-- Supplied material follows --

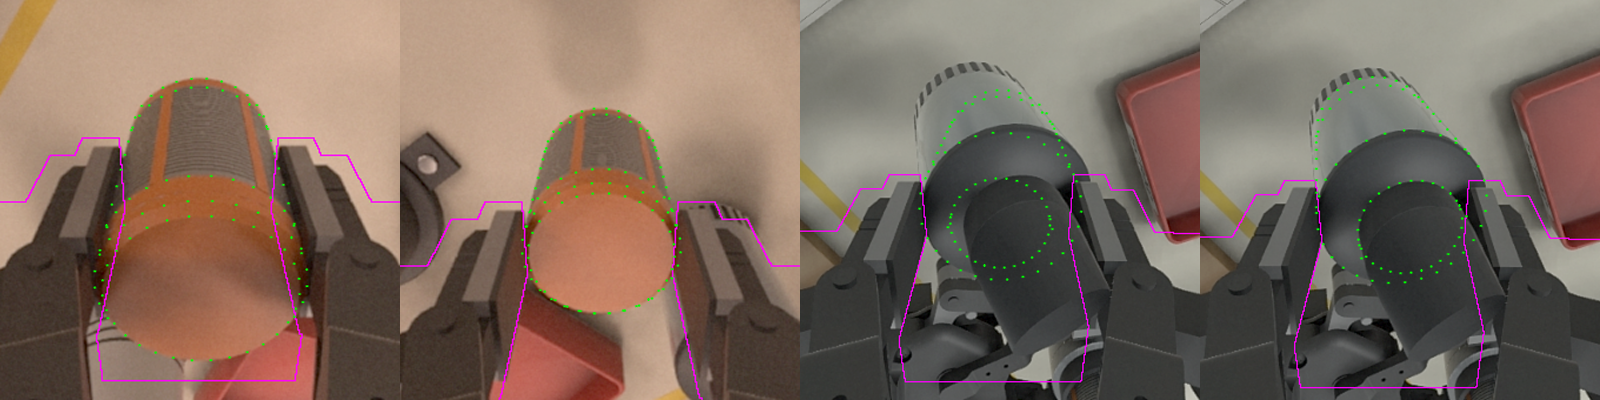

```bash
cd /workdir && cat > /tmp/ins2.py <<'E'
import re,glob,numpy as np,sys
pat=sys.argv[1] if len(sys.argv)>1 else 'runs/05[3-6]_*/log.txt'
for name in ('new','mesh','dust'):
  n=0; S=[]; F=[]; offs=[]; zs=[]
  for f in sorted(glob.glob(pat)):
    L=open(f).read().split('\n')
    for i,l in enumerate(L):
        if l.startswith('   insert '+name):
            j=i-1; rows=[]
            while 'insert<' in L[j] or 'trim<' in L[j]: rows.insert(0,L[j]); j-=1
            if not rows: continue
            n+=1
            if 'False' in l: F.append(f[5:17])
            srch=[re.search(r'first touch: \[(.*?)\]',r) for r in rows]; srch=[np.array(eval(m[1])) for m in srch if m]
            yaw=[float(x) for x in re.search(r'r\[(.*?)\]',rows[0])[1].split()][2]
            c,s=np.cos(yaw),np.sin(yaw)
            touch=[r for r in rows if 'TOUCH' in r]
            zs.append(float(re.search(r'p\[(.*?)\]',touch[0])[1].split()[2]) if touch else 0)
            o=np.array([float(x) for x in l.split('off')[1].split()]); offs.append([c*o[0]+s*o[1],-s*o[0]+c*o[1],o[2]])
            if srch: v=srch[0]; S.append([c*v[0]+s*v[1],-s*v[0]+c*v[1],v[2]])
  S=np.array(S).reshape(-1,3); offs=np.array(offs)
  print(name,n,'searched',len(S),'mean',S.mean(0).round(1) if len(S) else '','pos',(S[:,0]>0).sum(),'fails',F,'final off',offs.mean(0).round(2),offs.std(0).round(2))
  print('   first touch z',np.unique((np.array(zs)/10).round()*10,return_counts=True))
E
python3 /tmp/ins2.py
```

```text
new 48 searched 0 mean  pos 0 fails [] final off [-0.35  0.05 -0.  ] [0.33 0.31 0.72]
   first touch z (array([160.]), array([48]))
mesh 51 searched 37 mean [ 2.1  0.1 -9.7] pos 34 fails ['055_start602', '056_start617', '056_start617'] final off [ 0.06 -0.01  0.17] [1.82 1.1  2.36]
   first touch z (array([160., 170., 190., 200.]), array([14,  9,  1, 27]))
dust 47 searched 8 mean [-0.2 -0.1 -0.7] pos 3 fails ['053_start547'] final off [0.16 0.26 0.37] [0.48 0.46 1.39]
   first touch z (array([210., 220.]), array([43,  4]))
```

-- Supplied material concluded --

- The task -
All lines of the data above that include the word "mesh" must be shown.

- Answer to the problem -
for name in ('new','mesh','dust'):
mesh 51 searched 37 mean [ 2.1  0.1 -9.7] pos 34 fails ['055_start602', '056_start617', '056_start617'] final off [ 0.06 -0.01  0.17] [1.82 1.1  2.36]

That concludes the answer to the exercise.